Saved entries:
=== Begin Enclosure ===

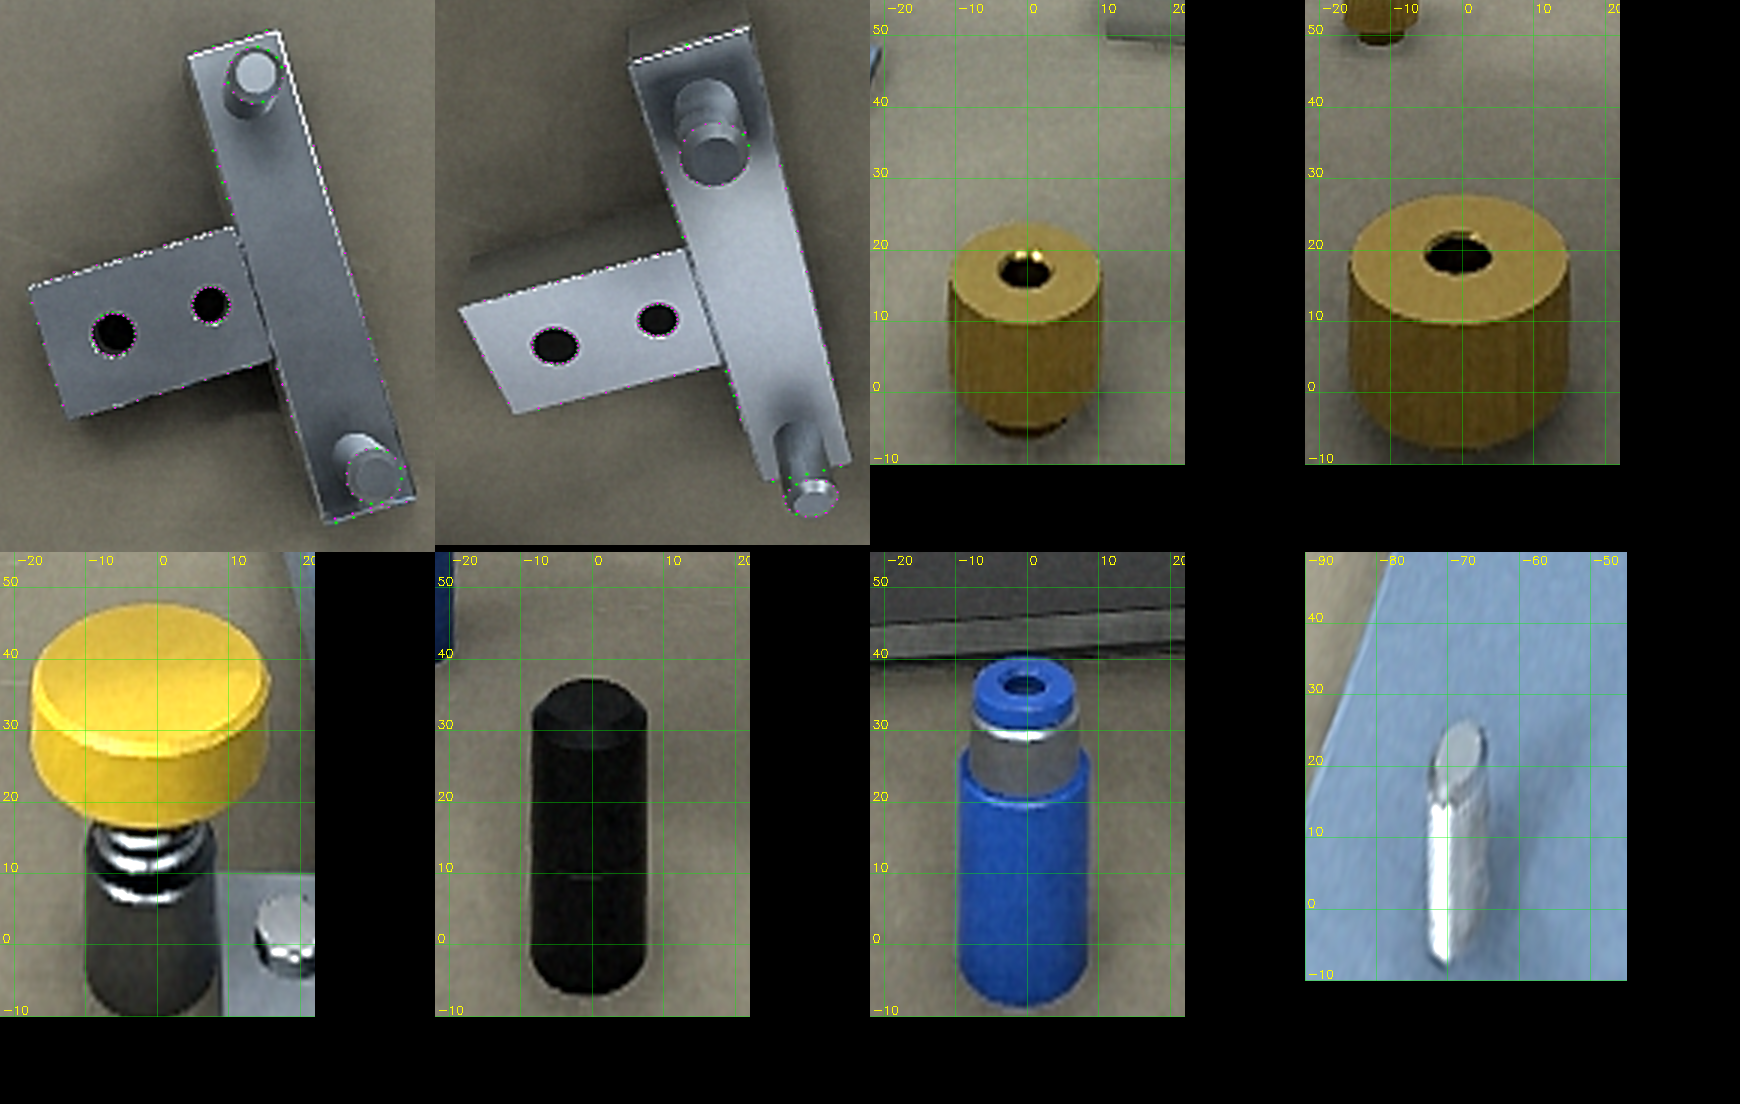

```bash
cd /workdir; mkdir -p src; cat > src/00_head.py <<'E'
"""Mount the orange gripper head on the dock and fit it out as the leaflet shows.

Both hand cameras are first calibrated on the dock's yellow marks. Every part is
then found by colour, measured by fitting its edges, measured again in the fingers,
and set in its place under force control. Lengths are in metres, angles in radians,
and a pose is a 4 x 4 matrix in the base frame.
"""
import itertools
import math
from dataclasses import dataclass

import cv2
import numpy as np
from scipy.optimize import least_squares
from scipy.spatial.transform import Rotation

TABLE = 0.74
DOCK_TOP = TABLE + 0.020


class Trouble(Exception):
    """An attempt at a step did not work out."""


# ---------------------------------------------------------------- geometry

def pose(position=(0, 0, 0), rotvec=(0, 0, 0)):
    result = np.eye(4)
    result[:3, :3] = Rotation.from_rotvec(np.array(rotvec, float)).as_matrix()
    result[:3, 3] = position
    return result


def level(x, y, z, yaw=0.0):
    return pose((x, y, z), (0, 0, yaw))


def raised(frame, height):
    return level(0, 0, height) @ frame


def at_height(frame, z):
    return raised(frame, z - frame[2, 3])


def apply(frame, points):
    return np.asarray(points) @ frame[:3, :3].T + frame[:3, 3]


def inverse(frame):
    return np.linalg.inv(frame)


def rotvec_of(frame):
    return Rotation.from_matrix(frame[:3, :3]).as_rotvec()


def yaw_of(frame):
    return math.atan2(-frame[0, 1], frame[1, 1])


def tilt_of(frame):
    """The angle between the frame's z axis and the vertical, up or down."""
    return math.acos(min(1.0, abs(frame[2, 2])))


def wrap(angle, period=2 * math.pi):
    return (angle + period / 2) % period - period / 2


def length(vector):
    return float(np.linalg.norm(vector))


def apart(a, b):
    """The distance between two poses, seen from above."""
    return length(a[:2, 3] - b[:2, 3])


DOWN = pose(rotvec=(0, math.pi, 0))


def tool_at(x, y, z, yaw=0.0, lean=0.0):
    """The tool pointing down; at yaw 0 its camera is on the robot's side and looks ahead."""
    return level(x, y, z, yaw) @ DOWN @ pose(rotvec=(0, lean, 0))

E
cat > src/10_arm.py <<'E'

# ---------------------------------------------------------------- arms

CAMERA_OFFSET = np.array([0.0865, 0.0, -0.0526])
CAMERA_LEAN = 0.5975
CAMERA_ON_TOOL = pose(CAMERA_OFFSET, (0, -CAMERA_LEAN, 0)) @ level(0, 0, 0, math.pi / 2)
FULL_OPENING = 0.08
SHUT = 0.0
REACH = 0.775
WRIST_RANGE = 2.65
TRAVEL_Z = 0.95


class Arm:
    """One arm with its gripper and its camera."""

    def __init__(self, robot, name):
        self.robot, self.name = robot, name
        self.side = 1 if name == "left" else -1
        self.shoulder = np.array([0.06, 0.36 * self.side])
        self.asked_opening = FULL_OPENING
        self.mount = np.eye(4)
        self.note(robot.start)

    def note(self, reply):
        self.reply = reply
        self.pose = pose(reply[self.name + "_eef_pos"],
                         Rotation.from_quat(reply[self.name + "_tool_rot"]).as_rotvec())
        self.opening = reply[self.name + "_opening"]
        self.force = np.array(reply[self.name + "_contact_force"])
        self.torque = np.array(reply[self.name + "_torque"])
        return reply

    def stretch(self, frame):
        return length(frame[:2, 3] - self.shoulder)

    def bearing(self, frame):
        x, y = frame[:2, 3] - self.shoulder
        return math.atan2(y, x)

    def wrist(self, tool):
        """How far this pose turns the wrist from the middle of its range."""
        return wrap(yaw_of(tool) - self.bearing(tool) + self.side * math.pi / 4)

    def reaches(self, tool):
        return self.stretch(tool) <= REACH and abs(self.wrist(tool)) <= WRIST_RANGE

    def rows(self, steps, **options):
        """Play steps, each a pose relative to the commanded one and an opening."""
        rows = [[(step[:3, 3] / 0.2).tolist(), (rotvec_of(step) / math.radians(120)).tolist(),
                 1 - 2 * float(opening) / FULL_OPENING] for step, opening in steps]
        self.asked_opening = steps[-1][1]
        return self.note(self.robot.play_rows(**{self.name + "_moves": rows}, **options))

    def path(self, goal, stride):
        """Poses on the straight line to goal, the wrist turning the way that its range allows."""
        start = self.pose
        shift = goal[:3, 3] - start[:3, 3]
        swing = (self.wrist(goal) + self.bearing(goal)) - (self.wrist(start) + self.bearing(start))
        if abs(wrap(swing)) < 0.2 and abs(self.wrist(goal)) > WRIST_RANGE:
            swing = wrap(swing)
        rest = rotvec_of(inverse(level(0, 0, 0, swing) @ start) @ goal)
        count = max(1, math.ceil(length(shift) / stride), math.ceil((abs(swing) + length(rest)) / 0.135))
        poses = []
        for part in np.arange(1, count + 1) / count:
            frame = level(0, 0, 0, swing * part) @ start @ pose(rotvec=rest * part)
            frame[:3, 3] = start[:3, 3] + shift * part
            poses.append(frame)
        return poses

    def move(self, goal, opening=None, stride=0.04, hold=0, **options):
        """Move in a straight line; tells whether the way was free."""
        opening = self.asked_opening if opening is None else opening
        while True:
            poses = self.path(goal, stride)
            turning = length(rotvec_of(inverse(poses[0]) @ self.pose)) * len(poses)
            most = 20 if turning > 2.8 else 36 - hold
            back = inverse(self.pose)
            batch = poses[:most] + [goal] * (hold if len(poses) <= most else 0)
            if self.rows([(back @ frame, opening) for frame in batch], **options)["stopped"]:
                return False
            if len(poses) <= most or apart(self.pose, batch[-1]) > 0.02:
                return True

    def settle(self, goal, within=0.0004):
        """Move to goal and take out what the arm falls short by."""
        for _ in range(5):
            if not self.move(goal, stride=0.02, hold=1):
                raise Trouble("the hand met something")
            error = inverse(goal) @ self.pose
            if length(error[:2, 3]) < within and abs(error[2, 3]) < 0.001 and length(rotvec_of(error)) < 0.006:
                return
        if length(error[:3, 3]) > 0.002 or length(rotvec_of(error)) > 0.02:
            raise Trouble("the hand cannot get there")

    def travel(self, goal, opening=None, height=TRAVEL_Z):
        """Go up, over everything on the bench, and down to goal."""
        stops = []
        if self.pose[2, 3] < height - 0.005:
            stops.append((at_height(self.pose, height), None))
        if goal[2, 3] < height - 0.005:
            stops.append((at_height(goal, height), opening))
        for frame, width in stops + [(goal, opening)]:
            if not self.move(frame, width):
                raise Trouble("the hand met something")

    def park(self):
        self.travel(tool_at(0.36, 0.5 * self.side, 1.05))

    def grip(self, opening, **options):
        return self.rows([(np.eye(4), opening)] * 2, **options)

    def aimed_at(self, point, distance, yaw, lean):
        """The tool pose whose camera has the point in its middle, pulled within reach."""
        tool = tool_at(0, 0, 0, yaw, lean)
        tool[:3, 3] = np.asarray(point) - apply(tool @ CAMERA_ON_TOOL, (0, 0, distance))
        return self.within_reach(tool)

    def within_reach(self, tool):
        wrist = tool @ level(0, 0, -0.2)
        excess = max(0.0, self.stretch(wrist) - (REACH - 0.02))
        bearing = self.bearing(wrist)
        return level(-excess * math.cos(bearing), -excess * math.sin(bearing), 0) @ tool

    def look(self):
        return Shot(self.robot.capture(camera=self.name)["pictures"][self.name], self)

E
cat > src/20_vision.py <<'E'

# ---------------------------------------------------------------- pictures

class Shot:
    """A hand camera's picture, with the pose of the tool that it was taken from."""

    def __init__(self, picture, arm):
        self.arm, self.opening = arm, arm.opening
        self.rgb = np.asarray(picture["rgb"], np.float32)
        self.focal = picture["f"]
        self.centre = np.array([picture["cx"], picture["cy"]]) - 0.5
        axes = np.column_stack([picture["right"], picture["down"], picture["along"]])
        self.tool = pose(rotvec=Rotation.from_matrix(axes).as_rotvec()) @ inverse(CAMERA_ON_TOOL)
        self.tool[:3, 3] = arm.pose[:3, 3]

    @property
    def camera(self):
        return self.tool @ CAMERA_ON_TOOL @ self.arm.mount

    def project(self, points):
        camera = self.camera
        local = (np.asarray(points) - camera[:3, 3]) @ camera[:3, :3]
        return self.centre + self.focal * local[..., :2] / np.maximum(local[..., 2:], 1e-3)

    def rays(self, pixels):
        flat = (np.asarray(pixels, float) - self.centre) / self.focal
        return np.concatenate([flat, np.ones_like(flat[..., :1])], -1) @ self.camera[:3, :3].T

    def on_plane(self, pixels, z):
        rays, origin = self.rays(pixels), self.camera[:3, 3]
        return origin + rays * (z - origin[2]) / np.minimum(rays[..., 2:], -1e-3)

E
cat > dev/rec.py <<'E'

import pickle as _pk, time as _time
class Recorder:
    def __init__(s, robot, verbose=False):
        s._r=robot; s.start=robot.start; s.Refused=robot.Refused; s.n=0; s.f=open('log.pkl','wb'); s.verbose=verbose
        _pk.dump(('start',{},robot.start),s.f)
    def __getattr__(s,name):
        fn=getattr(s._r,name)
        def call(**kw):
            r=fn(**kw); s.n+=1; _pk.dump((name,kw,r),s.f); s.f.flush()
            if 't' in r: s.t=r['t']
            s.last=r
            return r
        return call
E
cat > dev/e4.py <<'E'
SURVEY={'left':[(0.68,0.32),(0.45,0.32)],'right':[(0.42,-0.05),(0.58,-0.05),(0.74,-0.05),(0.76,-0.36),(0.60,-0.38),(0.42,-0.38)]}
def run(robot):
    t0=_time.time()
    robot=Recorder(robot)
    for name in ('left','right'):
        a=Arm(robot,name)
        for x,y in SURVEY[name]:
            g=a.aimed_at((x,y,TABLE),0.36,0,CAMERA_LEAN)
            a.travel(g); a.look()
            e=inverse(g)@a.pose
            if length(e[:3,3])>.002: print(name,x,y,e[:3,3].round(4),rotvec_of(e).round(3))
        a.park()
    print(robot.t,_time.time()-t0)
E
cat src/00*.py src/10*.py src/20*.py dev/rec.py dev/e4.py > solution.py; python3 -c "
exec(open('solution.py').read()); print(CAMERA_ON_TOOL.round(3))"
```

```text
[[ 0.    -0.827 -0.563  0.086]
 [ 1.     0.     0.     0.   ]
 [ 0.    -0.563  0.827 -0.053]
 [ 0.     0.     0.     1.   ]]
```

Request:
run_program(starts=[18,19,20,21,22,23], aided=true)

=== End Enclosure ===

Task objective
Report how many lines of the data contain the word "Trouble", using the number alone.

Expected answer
4